Wednesday, 11 November 2015

CQC Survey Reports ‘No notable improvement’ in people’s experiences of out-of-hospital mental health care

The annual CQC patient experience survey into people’s experience of using community mental health services has been published.  It shows no overall improvement in people’s experience of mental health services over the last year, and in some cases a reduction in the quality of service.
The regulator is now calling for NHS trusts to reflect on their findings and improve their care.

Over 13,000 patients in England were surveyed, with conditions ranging from mild depression to psychosis. The survey did not cover the care people had received for their general practice.

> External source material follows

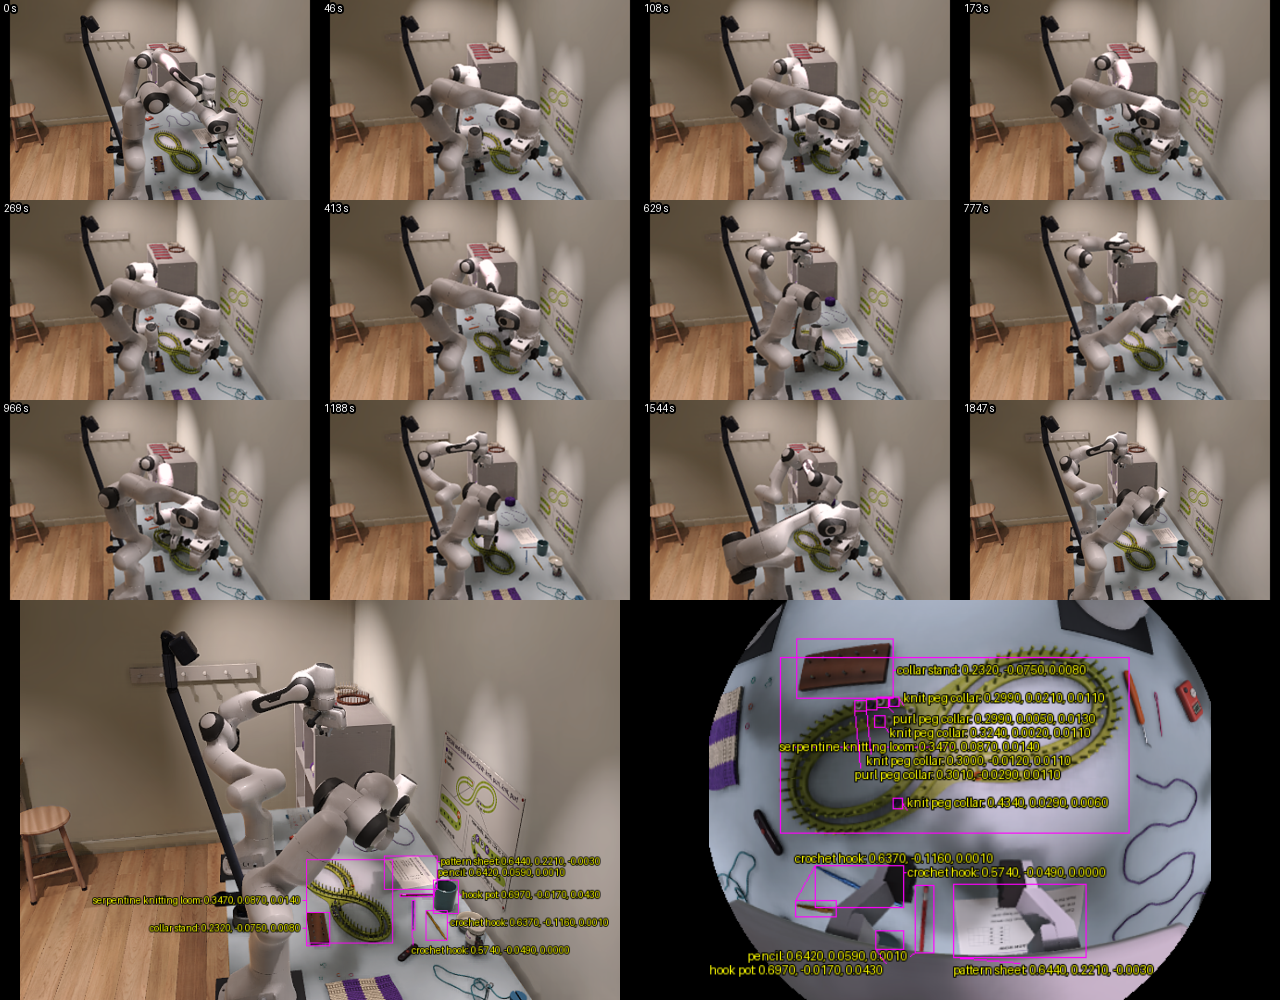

The survey asks for views on aspects of their care, such as whether they felt they were treated with dignity and respect and on whether they felt involved in decisions about their care.

Key Findings
·         The number of people who rated their experience as poor increased by 3% (28% compared to 25% last year).
·         A slightly higher proportion of people felt they were not feel listened to by staff (7%, up from 5% in 2014).
·         11% of people felt they were not given enough time to discuss their needs and treatments (up from 9% in 2014).
·         7% felt they were not treated with dignity and respect (up from 6% in 2014).
·         70% reported that they ‘definitely’ felt listened to by the person or people they saw (down from 73% in 2014).
·         73% reported that they were ‘always’ treated with respect and dignity (down from 75% in 2014).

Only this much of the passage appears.